Folha de S. Paulo


Tortura é prática comum de forças de segurança da Nigéria, diz relatório

A tortura e os maus tratos a presos são práticas comuns das forças de segurança da Nigéria, de acordo com relatório publicado pela Anistia Internacional nesta quinta (18).

Segundo a entidade, que de 2007 a 2014 visitou prisões nigerianas e entrevistou pessoas que estiveram presas, os relatos de tortura no norte do país aumentaram consideravelmente nos últimos cinco anos, quando começou uma operação militar de combate à milícia islâmica Boko Haram.

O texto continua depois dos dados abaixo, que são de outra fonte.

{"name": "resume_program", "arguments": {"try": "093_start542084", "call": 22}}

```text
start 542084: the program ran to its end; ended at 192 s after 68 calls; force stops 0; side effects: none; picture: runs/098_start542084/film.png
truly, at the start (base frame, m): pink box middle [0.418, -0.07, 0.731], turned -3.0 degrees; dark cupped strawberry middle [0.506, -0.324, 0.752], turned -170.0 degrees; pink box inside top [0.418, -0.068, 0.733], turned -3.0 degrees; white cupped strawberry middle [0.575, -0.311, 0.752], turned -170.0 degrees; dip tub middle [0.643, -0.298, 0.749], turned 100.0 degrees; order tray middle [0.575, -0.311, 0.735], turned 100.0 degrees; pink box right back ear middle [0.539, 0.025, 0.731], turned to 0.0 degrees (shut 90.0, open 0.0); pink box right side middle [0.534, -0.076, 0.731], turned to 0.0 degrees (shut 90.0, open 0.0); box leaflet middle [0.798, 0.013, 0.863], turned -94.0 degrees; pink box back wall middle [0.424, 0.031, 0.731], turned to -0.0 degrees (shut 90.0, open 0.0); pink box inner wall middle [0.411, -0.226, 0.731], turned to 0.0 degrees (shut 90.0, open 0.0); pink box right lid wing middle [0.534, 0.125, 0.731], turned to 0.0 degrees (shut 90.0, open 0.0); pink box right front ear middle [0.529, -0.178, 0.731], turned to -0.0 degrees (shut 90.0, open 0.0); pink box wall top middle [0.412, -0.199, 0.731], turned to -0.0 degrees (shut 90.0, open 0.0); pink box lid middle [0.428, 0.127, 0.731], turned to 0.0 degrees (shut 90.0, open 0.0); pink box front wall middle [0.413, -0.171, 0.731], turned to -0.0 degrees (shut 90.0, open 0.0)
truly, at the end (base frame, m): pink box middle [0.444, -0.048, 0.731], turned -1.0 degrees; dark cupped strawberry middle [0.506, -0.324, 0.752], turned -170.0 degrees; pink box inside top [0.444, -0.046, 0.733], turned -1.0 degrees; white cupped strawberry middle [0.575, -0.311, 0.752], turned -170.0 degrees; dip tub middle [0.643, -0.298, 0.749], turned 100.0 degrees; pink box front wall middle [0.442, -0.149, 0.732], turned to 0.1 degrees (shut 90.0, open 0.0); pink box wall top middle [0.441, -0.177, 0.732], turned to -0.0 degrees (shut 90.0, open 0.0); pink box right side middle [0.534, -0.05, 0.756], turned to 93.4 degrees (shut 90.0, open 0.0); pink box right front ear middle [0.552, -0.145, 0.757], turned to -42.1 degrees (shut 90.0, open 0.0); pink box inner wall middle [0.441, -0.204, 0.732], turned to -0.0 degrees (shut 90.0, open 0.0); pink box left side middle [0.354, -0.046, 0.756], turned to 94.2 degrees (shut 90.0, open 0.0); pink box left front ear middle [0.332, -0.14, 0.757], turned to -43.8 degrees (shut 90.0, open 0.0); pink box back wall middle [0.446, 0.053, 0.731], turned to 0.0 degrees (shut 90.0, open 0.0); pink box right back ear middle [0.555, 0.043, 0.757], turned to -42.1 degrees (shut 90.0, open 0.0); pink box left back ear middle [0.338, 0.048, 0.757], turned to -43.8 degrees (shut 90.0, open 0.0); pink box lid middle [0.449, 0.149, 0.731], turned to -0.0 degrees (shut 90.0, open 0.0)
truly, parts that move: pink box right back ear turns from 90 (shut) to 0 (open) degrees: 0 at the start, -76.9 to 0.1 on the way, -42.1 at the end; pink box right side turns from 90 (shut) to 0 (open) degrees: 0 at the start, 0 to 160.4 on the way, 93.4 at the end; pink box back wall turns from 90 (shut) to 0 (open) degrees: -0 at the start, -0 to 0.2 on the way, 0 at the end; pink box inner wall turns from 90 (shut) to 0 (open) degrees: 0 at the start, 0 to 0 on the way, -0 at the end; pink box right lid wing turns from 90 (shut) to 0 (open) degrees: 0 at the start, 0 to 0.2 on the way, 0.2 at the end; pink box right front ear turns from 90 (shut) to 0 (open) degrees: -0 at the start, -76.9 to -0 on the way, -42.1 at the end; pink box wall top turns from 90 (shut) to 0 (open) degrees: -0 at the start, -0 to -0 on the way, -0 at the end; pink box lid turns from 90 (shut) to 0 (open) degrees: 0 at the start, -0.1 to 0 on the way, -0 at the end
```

O número de vítimas de tortura por forças policiais e militares nesta operação é estimado entre 5.000 e 10 mil. Grande parte destas pessoas, acusadas de ter ligações com a facção, foi submetida a diversos tipos de maus tratos, como espancamento, extração de dentes e unhas, estupro e outras formas de violência sexual.

Segundo o relatório, a maioria das vítimas não têm acesso a defesa jurídica durante a detenção e muitas vezes são obrigadas a pagar propinas para serem liberadas. Por meio de tortura, policiais extraem confissões de crimes.

Em um dos relatos obtidos pela Anistia Internacional, Diolu, 26, descreve detalhadamente os maus tratos que sofreu quando foi preso sem saber o motivo e sem acesso a advogado.

"Eles me torturaram até eu perder o controle, até eu entrar em colapso. Eu desmaiei. Mais tarde acordei e me encontrei numa piscina de sangue", contou Diolu à entidade. "Quando eles viram que eu estava acordado, me mandaram recolher o meu sangue e comê-lo."

GUERRA AO TERROR

A situação piorou em 2012, quando o governo nigeriano decretou pela primeira vez estado de emergência para o combate ao Boko Haram, que domina territórios no nordeste do país.

De acordo com o porta-voz da Anistia Internacional para o tema no Brasil, Maurício Santoro, o caso nigeriano faz parte de uma tendência de flexibilização de atividade policial e militar no combate a instituições terroristas.

"O Boko Haram é um grupo que tem terrível histórico de violações de direitos humanos e tem que ser enfrentado. O nosso questionamento é o uso da tortura como método de combate a esse tipo de grupo", disse Santoro à Folha.

"O que a gente observa nesta última década, pós-11 de setembro, é o uso constante da tortura em situações que envolvam suspeita de terrorismo", comenta.

Relatos ouvidos pela instituição descrevem como a polícia captura pessoas em mesquitas para conseguir informações sobre o Boko Haram.

"Nós fomos colocados em um veículo Hilux e levados à "Guantanamo" [da cidade de] Damaturu" disse Ahmed. "Os soldados nos jogaram no carro um em cima do outro, de 10 a 20 pessoas por carro. Como alguns estavam em cima dos outros, alguns morreram antes de chegar a Damaturu", disse.

Entretanto, a violência policial e militar na Nigéria não acontece apenas na operação contra o Boko Haram. A prática acontece também na investigação de crimes comuns, embora a Nigéria seja signatária de tratados internacionais contra a tortura.

De acordo com a Anistia Internacional, falta à Nigéria uma lei que criminalize a tortura, além de investigações independentes sobre as denúncias de abusos cometidos por órgãos governamentais e outras medidas para coibir a prática.